いやだな、いやだな、と思いながら当日までの日々を送る。収録日が迫れば迫るほど憂鬱になった。そのとき、あの日曜稽古のことを思い出したのだ。ああ、昔もこんなことがあったな、と。
収録現場に到着し、ディレクターやスタッフに挨拶し、リハーサルや打ち合わせをする。当たり前のことだけど、みんないい人で、いい番組にしようと一所懸命で、僕も頑張らなくちゃ、と思った。

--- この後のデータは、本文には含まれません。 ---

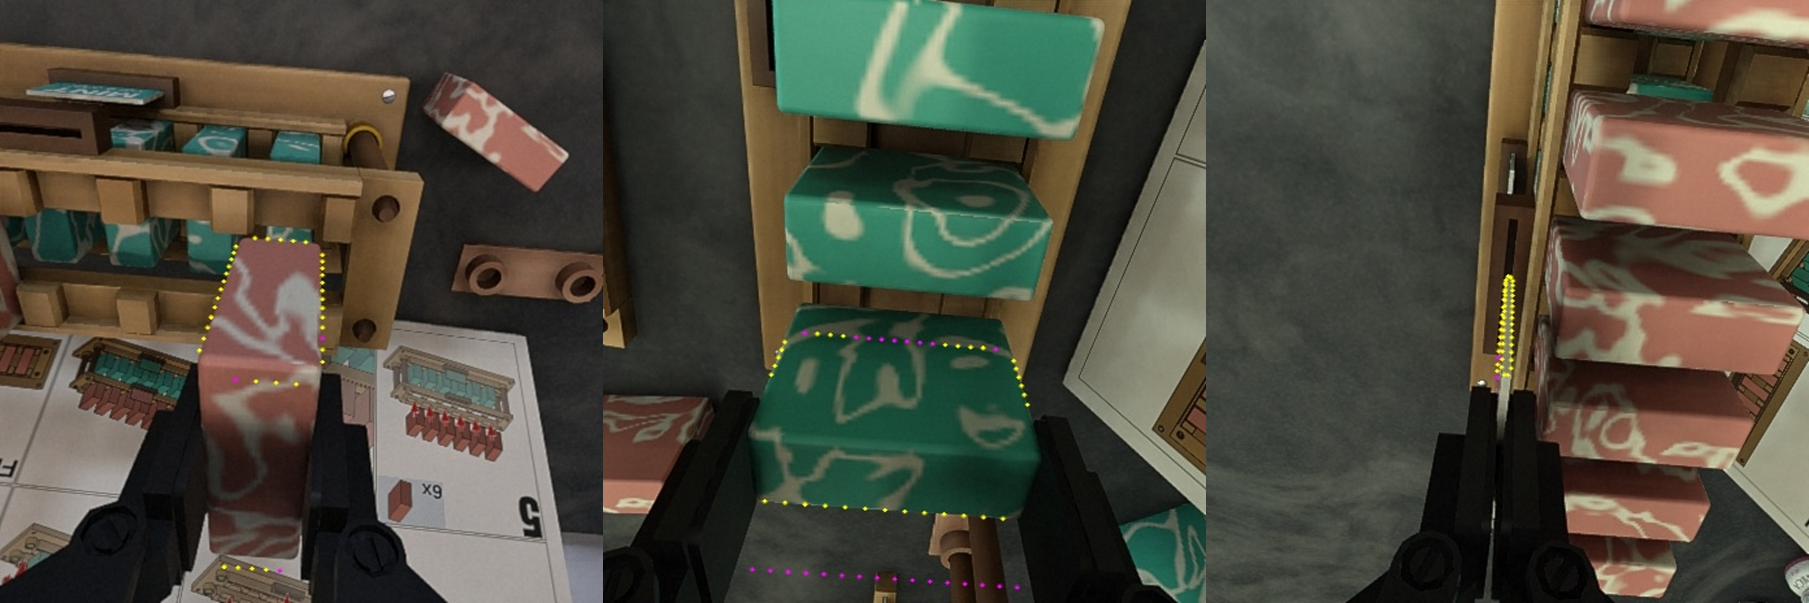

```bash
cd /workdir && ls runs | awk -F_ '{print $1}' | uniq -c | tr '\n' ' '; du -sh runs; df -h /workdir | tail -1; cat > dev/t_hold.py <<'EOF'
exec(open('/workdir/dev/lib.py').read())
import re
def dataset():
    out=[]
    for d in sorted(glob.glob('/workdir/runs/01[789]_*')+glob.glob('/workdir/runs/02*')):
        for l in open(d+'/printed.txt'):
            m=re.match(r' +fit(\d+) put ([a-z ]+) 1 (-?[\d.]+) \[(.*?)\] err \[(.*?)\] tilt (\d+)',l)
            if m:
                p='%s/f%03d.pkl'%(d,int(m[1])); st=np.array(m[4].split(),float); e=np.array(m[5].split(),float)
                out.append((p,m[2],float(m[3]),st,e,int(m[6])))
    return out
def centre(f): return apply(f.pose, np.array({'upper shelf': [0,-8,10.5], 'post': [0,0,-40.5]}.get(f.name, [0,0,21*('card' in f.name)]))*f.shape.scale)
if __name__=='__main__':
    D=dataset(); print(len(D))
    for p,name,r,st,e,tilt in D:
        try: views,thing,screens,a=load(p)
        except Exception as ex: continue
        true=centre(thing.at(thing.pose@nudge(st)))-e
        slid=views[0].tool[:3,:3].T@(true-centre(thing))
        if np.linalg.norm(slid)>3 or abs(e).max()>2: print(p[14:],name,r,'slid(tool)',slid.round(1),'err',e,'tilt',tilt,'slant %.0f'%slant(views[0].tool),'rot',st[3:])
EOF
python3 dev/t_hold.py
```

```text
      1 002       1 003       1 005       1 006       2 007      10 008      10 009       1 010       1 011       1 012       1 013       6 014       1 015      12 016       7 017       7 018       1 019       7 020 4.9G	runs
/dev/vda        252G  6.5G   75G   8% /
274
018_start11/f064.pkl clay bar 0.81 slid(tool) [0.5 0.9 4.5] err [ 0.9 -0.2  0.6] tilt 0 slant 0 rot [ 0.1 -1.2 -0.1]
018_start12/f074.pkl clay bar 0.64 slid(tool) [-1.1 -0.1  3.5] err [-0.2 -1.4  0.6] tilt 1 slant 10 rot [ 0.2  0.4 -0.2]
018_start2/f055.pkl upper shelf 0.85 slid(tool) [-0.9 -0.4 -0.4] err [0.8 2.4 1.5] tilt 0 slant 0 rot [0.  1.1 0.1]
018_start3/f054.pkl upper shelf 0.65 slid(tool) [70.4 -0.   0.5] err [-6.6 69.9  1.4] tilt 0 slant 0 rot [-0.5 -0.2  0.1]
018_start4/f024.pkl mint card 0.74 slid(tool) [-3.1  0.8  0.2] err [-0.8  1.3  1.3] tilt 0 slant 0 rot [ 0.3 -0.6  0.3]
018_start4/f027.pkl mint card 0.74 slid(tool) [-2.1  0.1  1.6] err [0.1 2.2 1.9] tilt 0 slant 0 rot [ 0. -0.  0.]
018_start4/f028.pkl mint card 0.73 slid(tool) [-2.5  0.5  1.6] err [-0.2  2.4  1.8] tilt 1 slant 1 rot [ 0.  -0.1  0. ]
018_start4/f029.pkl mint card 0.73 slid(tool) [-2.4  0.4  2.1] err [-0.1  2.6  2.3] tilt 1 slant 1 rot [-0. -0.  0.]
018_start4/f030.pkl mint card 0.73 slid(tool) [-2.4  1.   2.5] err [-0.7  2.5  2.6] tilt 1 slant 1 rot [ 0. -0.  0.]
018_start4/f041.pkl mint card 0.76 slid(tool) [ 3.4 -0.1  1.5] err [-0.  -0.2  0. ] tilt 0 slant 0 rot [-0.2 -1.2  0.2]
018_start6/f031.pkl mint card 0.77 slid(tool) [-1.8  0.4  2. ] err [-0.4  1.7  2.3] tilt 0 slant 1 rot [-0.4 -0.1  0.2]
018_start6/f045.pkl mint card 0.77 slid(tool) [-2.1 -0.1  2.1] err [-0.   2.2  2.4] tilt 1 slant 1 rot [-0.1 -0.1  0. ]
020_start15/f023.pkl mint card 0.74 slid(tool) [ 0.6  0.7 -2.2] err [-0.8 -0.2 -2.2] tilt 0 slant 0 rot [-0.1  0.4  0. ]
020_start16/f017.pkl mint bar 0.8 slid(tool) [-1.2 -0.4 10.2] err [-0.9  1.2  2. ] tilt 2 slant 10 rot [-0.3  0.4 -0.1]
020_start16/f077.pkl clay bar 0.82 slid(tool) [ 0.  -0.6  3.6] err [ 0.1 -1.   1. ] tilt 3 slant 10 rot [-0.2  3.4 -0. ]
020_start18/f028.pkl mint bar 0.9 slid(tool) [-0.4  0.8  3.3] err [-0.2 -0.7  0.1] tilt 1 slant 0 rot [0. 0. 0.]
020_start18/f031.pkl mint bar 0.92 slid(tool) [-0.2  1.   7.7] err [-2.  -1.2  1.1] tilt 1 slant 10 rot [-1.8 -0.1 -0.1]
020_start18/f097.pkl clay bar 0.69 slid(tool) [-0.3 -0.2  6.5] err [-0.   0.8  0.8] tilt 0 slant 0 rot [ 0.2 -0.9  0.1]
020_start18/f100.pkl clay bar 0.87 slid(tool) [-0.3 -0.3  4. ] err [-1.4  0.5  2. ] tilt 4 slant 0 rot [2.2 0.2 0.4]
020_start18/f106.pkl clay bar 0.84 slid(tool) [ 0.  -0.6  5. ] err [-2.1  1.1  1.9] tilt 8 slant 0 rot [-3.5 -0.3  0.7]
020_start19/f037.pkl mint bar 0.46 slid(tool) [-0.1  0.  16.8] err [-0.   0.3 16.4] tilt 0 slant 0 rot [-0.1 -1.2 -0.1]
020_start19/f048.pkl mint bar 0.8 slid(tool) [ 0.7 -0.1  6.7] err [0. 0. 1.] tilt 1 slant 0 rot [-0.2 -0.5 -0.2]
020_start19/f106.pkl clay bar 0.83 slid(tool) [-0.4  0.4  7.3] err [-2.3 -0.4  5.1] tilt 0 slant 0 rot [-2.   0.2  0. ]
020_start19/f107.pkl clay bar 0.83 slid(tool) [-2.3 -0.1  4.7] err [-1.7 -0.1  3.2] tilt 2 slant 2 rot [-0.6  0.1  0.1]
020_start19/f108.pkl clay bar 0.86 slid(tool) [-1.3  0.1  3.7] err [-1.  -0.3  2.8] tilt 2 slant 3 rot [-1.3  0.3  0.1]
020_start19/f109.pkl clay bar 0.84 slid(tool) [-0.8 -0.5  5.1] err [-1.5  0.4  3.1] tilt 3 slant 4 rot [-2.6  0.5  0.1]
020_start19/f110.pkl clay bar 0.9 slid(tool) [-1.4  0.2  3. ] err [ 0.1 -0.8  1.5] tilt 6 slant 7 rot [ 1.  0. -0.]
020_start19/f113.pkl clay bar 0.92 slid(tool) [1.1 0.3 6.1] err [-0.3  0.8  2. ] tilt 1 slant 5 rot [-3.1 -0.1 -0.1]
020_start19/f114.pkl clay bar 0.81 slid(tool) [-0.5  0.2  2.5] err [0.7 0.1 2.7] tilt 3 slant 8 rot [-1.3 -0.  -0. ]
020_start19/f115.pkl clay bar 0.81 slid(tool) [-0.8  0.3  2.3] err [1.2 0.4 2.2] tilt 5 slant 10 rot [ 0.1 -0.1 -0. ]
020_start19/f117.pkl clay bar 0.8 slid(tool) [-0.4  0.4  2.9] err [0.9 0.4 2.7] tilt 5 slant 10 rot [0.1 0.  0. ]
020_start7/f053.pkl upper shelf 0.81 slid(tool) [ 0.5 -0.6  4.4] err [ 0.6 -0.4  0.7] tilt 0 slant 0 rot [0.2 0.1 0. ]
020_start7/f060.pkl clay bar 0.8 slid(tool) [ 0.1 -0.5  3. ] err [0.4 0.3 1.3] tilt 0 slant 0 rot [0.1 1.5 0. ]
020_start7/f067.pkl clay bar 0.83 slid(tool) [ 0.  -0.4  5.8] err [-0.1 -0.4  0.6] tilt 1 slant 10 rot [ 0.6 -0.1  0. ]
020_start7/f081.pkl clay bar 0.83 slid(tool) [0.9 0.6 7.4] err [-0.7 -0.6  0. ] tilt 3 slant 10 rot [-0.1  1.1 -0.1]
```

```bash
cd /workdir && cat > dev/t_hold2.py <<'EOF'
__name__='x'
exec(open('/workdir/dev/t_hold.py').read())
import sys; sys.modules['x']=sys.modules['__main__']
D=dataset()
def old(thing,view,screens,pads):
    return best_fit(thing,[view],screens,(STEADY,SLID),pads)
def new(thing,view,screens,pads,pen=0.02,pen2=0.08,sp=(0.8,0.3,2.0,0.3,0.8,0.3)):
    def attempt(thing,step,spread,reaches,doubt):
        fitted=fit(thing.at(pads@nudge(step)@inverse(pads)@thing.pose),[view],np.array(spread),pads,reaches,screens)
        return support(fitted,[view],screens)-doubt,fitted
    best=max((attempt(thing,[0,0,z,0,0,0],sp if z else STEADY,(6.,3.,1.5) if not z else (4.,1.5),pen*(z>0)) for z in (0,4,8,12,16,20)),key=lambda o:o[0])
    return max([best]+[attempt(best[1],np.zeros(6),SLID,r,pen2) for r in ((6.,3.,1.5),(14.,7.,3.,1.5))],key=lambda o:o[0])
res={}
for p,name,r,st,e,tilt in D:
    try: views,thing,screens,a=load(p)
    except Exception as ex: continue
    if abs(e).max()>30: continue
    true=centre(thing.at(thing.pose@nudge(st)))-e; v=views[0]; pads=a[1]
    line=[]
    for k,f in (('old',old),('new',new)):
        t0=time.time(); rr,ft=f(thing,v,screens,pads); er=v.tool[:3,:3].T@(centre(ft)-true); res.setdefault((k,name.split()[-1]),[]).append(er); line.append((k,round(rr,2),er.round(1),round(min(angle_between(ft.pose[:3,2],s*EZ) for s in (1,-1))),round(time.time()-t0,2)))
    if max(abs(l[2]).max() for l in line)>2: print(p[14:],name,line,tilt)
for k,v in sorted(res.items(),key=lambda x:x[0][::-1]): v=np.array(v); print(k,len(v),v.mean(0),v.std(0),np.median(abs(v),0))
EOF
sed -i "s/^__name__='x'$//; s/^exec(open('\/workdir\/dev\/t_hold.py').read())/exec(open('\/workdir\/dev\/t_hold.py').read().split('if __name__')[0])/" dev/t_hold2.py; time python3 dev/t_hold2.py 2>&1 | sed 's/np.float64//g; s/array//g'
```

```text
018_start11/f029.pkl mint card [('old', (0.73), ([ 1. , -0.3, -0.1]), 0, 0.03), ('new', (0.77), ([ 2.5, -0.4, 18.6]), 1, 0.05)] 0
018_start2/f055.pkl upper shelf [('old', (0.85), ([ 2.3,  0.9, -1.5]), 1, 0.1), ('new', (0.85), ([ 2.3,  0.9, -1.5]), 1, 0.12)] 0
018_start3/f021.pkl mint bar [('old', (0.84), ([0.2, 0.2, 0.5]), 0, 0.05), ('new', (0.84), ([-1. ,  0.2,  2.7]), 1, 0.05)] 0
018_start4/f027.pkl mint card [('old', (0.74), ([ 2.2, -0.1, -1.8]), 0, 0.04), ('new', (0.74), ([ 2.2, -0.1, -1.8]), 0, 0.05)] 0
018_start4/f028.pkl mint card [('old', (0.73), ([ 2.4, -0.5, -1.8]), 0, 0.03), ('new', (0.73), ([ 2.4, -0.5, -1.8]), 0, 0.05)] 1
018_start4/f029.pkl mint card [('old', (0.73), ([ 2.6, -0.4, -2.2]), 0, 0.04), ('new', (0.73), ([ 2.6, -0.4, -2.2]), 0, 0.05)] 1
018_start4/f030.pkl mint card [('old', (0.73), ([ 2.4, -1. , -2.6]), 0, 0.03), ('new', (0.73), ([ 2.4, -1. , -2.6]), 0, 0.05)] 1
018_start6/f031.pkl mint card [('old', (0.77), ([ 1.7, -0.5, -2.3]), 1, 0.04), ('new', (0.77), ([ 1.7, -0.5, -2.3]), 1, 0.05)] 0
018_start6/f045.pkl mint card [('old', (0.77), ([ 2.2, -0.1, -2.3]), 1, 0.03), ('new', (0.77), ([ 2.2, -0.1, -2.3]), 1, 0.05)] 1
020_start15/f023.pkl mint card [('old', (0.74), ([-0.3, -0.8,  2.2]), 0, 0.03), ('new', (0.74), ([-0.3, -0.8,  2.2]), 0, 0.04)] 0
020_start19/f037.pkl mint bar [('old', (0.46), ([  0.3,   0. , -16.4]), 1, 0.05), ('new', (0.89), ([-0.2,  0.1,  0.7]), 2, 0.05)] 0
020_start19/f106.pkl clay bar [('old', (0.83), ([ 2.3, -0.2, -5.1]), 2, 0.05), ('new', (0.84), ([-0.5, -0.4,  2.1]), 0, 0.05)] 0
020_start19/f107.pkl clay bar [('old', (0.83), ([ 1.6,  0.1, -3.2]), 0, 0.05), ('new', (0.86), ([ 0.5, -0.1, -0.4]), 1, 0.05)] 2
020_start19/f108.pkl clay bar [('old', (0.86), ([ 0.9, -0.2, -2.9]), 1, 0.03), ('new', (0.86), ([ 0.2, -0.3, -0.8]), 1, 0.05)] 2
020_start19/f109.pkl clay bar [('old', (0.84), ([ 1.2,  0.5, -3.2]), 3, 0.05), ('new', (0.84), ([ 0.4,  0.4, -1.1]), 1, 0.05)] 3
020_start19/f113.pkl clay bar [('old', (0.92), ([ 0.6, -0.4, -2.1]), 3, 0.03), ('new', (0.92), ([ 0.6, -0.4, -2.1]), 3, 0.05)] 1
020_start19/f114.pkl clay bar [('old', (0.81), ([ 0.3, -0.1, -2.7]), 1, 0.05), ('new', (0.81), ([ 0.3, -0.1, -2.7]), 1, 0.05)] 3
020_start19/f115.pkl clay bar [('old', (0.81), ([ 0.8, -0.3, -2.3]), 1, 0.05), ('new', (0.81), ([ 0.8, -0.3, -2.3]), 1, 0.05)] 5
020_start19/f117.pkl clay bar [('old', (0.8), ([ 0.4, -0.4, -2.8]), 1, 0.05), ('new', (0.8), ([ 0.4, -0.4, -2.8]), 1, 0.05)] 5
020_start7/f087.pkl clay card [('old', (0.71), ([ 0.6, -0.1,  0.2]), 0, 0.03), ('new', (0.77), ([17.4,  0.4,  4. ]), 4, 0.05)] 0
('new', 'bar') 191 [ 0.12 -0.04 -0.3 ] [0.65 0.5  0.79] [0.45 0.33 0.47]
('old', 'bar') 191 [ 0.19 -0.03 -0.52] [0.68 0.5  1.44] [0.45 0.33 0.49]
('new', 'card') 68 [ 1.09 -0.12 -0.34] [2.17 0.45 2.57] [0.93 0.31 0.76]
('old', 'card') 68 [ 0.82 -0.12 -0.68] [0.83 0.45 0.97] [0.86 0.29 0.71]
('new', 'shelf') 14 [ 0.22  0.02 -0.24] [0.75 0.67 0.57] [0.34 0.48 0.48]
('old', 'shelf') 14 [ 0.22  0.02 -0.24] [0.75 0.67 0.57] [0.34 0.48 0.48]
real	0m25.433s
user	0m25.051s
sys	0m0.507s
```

当日、本番になれば、番組の収録自体はそれほどストレスなく進められる。僕が自分で出演しようと決めた番組だから、番組にはなんの文句もない。長寿番組だし、内容もいいし、出させてもらえるのは光栄なことかもしれない。スタッフも信用できる人たちばかりである。なんの問題もないはずなのに、僕があんなに憂鬱になるのはなぜなんだろう。あの番組や関係者に非がないわけだから、僕に原因があるということになる。
単純に苦手だ、自分に合わない、と思うのだから仕方がない。それ以上の理由はきっとない。あるとすれば、番組がOAになった後、また日本のどこかで心無い誰かがネットであれこれと言われたりするんだろうな、みたいなことを想像して嫌になる、みたいなことだろうか。それは番組とは関係ないことだ。
なんにしろ、収録は無事、終了した。
その後、2件の打ち合わせを予定していた僕は、そそくさとテレビ局を出て、次の場所に向かった。日曜稽古の道場からの帰り道のように僕の気持ちはすがすがしく、打ち合わせでそんなに饒舌にならなくても、というくらいしゃべった、ような気がする。
この後は、明日も明後日も来週も、好きなことしか待ち構えていない。晴れやかな気分だ。あの収録した番組がそのうち放送になる。そのあたりでまた僕は少し憂鬱になるだろうけれど、そこをそーっと何事もなかったかのように通り過ぎることができれば、僕のカレーなる日々は、順風満帆である。
ちょうど、番組OAの辺りは、僕は、香港マカオにいるか、鹿児島にいるか。いずれにしても旅をしている最中だ。旅はいい。憂鬱なことを忘れ、そこから逃げることができるから。
 
中学時代の日曜稽古は3年間、続けて本当によかったと思う。あの苦しい日々を過ごしたおかげで今の僕があるんじゃないか、と思う。具体的に何になったのかはわからない。でもいい意味(?)での自虐体質や精神的な強さなどはおそらく剣道から、そして日曜稽古から得たものだと思う。考えただけで憂鬱になるほどの何かに立ち向かっていく時間は、ときどきあるといい刺激になるのかもしれない。
だからといって、同じような理由でテレビ出演が今の僕にとってそのかわりになるとは思えないなぁ。テレビに出なきゃいけない、という憂鬱な気持ちと戦いながら続けて数年後、10年後、「やってよかった」と思える自分がいるとは思えない。
んんん。
自分を育てる憂鬱と自分を育てない憂鬱があるということだろうか。
それなら僕はカレー活動において、自分を育てる憂鬱を探してみたいと思う。
そして、テレビ出演という自分を育てない憂鬱についても完全に拒絶するのではなく、なにかの訓練(?)にでもなるか、と割り切って、自分にむち打つためにたまーに受け入れてみようかなと思う。1年に1回とか2年に1回くらい、かな。